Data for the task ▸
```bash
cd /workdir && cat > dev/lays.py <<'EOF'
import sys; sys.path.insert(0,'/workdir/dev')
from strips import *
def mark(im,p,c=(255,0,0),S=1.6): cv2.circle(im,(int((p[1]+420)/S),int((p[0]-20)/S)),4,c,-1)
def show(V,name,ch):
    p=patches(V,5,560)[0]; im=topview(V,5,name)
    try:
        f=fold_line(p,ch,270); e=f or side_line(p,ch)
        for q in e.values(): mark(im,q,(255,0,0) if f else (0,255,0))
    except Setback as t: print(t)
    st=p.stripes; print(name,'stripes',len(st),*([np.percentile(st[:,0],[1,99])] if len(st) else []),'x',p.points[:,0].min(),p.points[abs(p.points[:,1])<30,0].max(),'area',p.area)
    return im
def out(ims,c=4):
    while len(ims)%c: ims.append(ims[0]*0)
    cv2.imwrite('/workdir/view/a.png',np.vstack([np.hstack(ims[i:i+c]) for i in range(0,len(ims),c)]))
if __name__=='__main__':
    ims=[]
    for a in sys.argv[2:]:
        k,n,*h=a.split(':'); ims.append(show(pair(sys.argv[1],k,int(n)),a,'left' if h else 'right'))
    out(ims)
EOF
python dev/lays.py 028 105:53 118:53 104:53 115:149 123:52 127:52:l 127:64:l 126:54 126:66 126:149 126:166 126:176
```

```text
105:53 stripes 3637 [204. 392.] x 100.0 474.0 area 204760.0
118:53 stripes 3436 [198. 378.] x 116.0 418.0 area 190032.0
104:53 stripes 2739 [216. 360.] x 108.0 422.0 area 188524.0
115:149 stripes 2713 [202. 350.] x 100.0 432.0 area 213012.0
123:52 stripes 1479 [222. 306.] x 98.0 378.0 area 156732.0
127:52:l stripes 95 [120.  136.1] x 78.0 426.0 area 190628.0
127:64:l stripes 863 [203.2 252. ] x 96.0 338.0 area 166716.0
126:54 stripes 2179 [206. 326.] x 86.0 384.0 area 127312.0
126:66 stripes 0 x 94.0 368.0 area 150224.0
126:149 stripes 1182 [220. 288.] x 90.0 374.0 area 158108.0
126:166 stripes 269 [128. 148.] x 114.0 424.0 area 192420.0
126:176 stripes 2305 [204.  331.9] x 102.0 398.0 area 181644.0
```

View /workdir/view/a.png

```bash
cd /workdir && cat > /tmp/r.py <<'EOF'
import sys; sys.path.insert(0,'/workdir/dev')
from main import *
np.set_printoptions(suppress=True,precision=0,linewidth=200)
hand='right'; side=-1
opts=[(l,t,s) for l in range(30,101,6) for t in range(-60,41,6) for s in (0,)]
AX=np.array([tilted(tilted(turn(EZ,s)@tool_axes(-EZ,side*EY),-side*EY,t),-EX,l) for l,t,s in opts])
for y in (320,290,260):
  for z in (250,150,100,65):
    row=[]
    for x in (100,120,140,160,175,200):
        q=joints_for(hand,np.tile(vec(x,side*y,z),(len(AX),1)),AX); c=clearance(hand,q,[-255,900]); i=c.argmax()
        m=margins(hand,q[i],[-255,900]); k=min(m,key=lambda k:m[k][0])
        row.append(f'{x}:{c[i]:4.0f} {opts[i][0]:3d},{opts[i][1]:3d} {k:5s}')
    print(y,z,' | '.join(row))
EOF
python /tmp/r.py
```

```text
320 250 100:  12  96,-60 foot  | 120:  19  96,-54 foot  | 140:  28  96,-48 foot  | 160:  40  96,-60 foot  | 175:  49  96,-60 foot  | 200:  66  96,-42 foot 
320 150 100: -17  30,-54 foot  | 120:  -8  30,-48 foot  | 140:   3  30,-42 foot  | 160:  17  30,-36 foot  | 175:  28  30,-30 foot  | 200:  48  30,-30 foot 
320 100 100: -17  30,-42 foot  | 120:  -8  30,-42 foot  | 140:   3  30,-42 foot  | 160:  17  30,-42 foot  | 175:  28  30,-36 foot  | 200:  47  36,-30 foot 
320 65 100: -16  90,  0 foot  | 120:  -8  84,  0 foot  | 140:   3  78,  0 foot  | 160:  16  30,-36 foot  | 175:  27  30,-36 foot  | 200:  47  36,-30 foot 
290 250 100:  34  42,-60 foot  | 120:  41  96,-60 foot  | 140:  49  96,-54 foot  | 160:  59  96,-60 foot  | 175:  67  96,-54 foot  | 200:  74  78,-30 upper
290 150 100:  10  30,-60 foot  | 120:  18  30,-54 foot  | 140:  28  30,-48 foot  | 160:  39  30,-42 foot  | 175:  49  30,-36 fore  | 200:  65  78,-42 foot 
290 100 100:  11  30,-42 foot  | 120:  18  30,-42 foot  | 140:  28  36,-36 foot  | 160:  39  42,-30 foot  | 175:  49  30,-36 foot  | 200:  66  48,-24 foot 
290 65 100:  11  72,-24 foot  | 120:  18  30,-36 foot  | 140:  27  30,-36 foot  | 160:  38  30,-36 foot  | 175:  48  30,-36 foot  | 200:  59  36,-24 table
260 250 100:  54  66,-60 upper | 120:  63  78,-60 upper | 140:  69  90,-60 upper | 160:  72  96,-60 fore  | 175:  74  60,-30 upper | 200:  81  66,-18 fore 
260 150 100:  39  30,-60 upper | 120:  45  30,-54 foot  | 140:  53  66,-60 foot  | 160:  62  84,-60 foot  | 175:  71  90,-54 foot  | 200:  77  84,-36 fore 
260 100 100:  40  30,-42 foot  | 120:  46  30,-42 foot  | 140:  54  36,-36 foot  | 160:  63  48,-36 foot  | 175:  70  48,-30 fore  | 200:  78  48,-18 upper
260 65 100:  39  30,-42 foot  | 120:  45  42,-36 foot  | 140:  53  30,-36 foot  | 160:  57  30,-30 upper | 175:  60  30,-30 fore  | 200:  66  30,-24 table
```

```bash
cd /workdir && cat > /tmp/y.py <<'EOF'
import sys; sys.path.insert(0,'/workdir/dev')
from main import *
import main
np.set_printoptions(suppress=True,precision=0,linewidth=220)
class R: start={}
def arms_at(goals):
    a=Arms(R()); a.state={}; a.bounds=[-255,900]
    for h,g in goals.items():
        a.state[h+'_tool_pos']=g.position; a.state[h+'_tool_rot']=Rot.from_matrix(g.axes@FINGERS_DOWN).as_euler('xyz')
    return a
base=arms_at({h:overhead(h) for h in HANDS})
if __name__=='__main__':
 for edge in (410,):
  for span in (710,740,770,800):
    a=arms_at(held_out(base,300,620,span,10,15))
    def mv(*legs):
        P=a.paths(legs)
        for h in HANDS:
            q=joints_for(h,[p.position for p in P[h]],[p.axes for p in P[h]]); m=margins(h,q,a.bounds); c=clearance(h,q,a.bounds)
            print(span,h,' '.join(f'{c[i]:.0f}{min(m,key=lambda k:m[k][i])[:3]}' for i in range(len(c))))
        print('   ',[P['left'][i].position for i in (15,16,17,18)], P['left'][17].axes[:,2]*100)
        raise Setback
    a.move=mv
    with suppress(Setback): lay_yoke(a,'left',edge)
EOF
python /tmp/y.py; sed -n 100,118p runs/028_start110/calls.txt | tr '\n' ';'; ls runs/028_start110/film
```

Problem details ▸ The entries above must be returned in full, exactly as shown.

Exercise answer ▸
```bash
cd /workdir && cat > dev/lays.py <<'EOF'
import sys; sys.path.insert(0,'/workdir/dev')
from strips import *
def mark(im,p,c=(255,0,0),S=1.6): cv2.circle(im,(int((p[1]+420)/S),int((p[0]-20)/S)),4,c,-1)
def show(V,name,ch):
    p=patches(V,5,560)[0]; im=topview(V,5,name)
    try:
        f=fold_line(p,ch,270); e=f or side_line(p,ch)
        for q in e.values(): mark(im,q,(255,0,0) if f else (0,255,0))
    except Setback as t: print(t)
    st=p.stripes; print(name,'stripes',len(st),*([np.percentile(st[:,0],[1,99])] if len(st) else []),'x',p.points[:,0].min(),p.points[abs(p.points[:,1])<30,0].max(),'area',p.area)
    return im
def out(ims,c=4):
    while len(ims)%c: ims.append(ims[0]*0)
    cv2.imwrite('/workdir/view/a.png',np.vstack([np.hstack(ims[i:i+c]) for i in range(0,len(ims),c)]))
if __name__=='__main__':
    ims=[]
    for a in sys.argv[2:]:
        k,n,*h=a.split(':'); ims.append(show(pair(sys.argv[1],k,int(n)),a,'left' if h else 'right'))
    out(ims)
EOF
python dev/lays.py 028 105:53 118:53 104:53 115:149 123:52 127:52:l 127:64:l 126:54 126:66 126:149 126:166 126:176
```

```text
105:53 stripes 3637 [204. 392.] x 100.0 474.0 area 204760.0
118:53 stripes 3436 [198. 378.] x 116.0 418.0 area 190032.0
104:53 stripes 2739 [216. 360.] x 108.0 422.0 area 188524.0
115:149 stripes 2713 [202. 350.] x 100.0 432.0 area 213012.0
123:52 stripes 1479 [222. 306.] x 98.0 378.0 area 156732.0
127:52:l stripes 95 [120.  136.1] x 78.0 426.0 area 190628.0
127:64:l stripes 863 [203.2 252. ] x 96.0 338.0 area 166716.0
126:54 stripes 2179 [206. 326.] x 86.0 384.0 area 127312.0
126:66 stripes 0 x 94.0 368.0 area 150224.0
126:149 stripes 1182 [220. 288.] x 90.0 374.0 area 158108.0
126:166 stripes 269 [128. 148.] x 114.0 424.0 area 192420.0
126:176 stripes 2305 [204.  331.9] x 102.0 398.0 area 181644.0
```

View /workdir/view/a.png

```bash
cd /workdir && cat > /tmp/r.py <<'EOF'
import sys; sys.path.insert(0,'/workdir/dev')
from main import *
np.set_printoptions(suppress=True,precision=0,linewidth=200)
hand='right'; side=-1
opts=[(l,t,s) for l in range(30,101,6) for t in range(-60,41,6) for s in (0,)]
AX=np.array([tilted(tilted(turn(EZ,s)@tool_axes(-EZ,side*EY),-side*EY,t),-EX,l) for l,t,s in opts])
for y in (320,290,260):
  for z in (250,150,100,65):
    row=[]
    for x in (100,120,140,160,175,200):
        q=joints_for(hand,np.tile(vec(x,side*y,z),(len(AX),1)),AX); c=clearance(hand,q,[-255,900]); i=c.argmax()
        m=margins(hand,q[i],[-255,900]); k=min(m,key=lambda k:m[k][0])
        row.append(f'{x}:{c[i]:4.0f} {opts[i][0]:3d},{opts[i][1]:3d} {k:5s}')
    print(y,z,' | '.join(row))
EOF
python /tmp/r.py
```

```text
320 250 100:  12  96,-60 foot  | 120:  19  96,-54 foot  | 140:  28  96,-48 foot  | 160:  40  96,-60 foot  | 175:  49  96,-60 foot  | 200:  66  96,-42 foot 
320 150 100: -17  30,-54 foot  | 120:  -8  30,-48 foot  | 140:   3  30,-42 foot  | 160:  17  30,-36 foot  | 175:  28  30,-30 foot  | 200:  48  30,-30 foot 
320 100 100: -17  30,-42 foot  | 120:  -8  30,-42 foot  | 140:   3  30,-42 foot  | 160:  17  30,-42 foot  | 175:  28  30,-36 foot  | 200:  47  36,-30 foot 
320 65 100: -16  90,  0 foot  | 120:  -8  84,  0 foot  | 140:   3  78,  0 foot  | 160:  16  30,-36 foot  | 175:  27  30,-36 foot  | 200:  47  36,-30 foot 
290 250 100:  34  42,-60 foot  | 120:  41  96,-60 foot  | 140:  49  96,-54 foot  | 160:  59  96,-60 foot  | 175:  67  96,-54 foot  | 200:  74  78,-30 upper
290 150 100:  10  30,-60 foot  | 120:  18  30,-54 foot  | 140:  28  30,-48 foot  | 160:  39  30,-42 foot  | 175:  49  30,-36 fore  | 200:  65  78,-42 foot 
290 100 100:  11  30,-42 foot  | 120:  18  30,-42 foot  | 140:  28  36,-36 foot  | 160:  39  42,-30 foot  | 175:  49  30,-36 foot  | 200:  66  48,-24 foot 
290 65 100:  11  72,-24 foot  | 120:  18  30,-36 foot  | 140:  27  30,-36 foot  | 160:  38  30,-36 foot  | 175:  48  30,-36 foot  | 200:  59  36,-24 table
260 250 100:  54  66,-60 upper | 120:  63  78,-60 upper | 140:  69  90,-60 upper | 160:  72  96,-60 fore  | 175:  74  60,-30 upper | 200:  81  66,-18 fore 
260 150 100:  39  30,-60 upper | 120:  45  30,-54 foot  | 140:  53  66,-60 foot  | 160:  62  84,-60 foot  | 175:  71  90,-54 foot  | 200:  77  84,-36 fore 
260 100 100:  40  30,-42 foot  | 120:  46  30,-42 foot  | 140:  54  36,-36 foot  | 160:  63  48,-36 foot  | 175:  70  48,-30 fore  | 200:  78  48,-18 upper
260 65 100:  39  30,-42 foot  | 120:  45  42,-36 foot  | 140:  53  30,-36 foot  | 160:  57  30,-30 upper | 175:  60  30,-30 fore  | 200:  66  30,-24 table
```

```bash
cd /workdir && cat > /tmp/y.py <<'EOF'
import sys; sys.path.insert(0,'/workdir/dev')
from main import *
import main
np.set_printoptions(suppress=True,precision=0,linewidth=220)
class R: start={}
def arms_at(goals):
    a=Arms(R()); a.state={}; a.bounds=[-255,900]
    for h,g in goals.items():
        a.state[h+'_tool_pos']=g.position; a.state[h+'_tool_rot']=Rot.from_matrix(g.axes@FINGERS_DOWN).as_euler('xyz')
    return a
base=arms_at({h:overhead(h) for h in HANDS})
if __name__=='__main__':
 for edge in (410,):
  for span in (710,740,770,800):
    a=arms_at(held_out(base,300,620,span,10,15))
    def mv(*legs):
        P=a.paths(legs)
        for h in HANDS:
            q=joints_for(h,[p.position for p in P[h]],[p.axes for p in P[h]]); m=margins(h,q,a.bounds); c=clearance(h,q,a.bounds)
            print(span,h,' '.join(f'{c[i]:.0f}{min(m,key=lambda k:m[k][i])[:3]}' for i in range(len(c))))
        print('   ',[P['left'][i].position for i in (15,16,17,18)], P['left'][17].axes[:,2]*100)
        raise Setback
    a.move=mv
    with suppress(Setback): lay_yoke(a,'left',edge)
EOF
python /tmp/y.py; sed -n 100,118p runs/028_start110/calls.txt | tr '\n' ';'; ls runs/028_start110/film
```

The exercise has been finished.